I noticed it as soon as I got back: my phone was trying to get my attention again. A streaming app. A social app. A game. After a week in a remote wilderness with poor food, high elevation, discomfort, and real problems to solve, that small moment felt like the clearest answer to why I had started sleeping again.
Before that trip, I had been having difficulty sleeping. Then I spent a week backpacking in an absolutely remote wilderness. It was not restful in the usual sense. It was hard. It was uncomfortable. I dealt with highly stressful situations in difficult backcountry. And yet when it was over, I felt more rested and more relaxed than I had before I left. My sleep quality improved dramatically.
That contrast stayed with me.
Real stress and artificial stress
Out there, the stress was real, but it was clean. I had immediate problems in front of me. They needed my attention, and they asked something concrete from me. I was dealing with remoteness, elevation, discomfort, and the basic demands of getting through the trip.
None of that was easy. But it was direct.
When I came home, I returned to normal life and all the creature comforts. I was physically safer. I was more comfortable. I had better food, a bed, and convenience. On paper, I should have relaxed even more.
Instead, I noticed how quickly the usual noise came back.
My phone was full of small demands. A show to watch. A feed to check. A game to open. Each one was minor by itself. None of it looked like danger. None of it looked serious. But all of it wanted something from me.
That is what changed.
The body still keeps score
The body does not treat simulated stress as identical to real life danger, but it also does not ignore it. If an experience feels intense enough, it can still create real cortisol and dopamine responses. Over time, constant high arousal media exposure may keep a person more activated than they realize.
I think that is closer to what I was feeling before the trip.
It was not one large problem. It was a constant stream of smaller signals. Attention here. Reward there. Tension, release, novelty, anticipation. Not enough to feel dramatic, but enough to keep the system from settling down.
"We may never fully relax because we are constantly bombarding ourselves with artificial stress."
In the wilderness, I had actual stress, but I did not have that endless layer of simulated urgency. There were no apps competing for my attention. No steady drip of media pulling on the mind. The hard parts of the trip were still hard, but they ended when they ended.
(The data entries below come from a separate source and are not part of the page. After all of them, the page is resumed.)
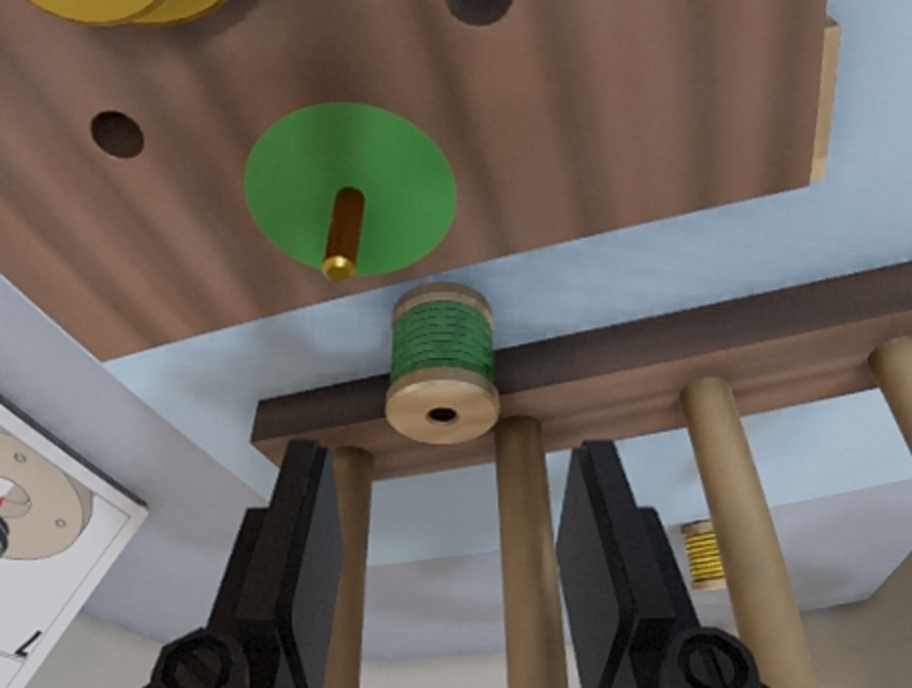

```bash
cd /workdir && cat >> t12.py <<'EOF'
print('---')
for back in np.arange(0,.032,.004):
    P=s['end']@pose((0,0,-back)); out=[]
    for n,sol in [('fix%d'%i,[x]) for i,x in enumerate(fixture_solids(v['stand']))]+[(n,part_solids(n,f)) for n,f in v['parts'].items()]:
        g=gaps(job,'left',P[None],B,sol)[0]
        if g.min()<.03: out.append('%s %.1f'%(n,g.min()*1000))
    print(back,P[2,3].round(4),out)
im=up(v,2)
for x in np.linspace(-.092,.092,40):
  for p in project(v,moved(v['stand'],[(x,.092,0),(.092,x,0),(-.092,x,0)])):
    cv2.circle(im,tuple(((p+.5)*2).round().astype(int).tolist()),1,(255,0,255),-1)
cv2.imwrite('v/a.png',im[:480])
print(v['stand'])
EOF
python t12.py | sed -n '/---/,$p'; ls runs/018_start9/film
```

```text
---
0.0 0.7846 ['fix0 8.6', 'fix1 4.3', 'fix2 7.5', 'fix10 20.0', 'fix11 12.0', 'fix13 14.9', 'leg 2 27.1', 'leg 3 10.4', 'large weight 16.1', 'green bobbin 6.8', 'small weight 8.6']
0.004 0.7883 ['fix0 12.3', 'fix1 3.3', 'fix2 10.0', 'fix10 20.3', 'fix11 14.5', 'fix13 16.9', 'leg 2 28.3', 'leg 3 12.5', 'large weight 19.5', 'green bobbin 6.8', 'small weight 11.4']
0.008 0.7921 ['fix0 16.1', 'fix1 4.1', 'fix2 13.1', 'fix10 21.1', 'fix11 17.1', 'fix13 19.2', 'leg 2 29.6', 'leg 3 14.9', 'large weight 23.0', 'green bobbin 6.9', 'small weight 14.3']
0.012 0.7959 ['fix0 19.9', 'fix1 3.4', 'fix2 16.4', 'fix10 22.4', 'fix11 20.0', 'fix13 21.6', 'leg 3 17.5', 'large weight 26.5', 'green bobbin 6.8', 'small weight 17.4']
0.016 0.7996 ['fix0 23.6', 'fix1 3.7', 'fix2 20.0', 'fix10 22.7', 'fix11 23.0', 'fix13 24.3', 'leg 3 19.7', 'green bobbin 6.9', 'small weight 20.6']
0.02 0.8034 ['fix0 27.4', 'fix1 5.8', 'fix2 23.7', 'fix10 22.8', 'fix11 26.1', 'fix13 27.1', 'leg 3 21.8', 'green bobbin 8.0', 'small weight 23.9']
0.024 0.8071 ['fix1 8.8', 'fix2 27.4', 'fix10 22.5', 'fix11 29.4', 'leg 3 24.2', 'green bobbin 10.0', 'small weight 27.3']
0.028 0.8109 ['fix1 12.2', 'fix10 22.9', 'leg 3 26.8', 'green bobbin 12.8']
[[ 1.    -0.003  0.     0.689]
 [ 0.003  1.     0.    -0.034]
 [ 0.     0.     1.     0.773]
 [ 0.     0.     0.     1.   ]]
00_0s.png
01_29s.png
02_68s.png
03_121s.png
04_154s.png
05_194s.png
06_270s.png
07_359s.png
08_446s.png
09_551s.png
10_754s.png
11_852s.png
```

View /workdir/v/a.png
They belonged to the moment. They did not follow me into every spare second.
That may be why I came back more rested than when I left.
What I am paying attention to now
I used to think rest was mostly about comfort. Better conditions. Fewer problems. More convenience. But this experience made me wonder if rest also depends on the absence of artificial demands.
Maybe the issue is not that modern life is too difficult. Maybe it is that it never stops poking at the nervous system.
A week in remote wilderness gave me poor food, high elevation, discomfort, and stressful problems to solve. It also gave me something I did not realize I was missing: silence from the machines that always want a response.
So I keep coming back to that moment when I got home and saw the apps reaching for me again. That was the opening scene, and now it feels like the lesson too. My next step is simple: I am going to start removing those digital bids for attention and see how much real rest returns with them gone.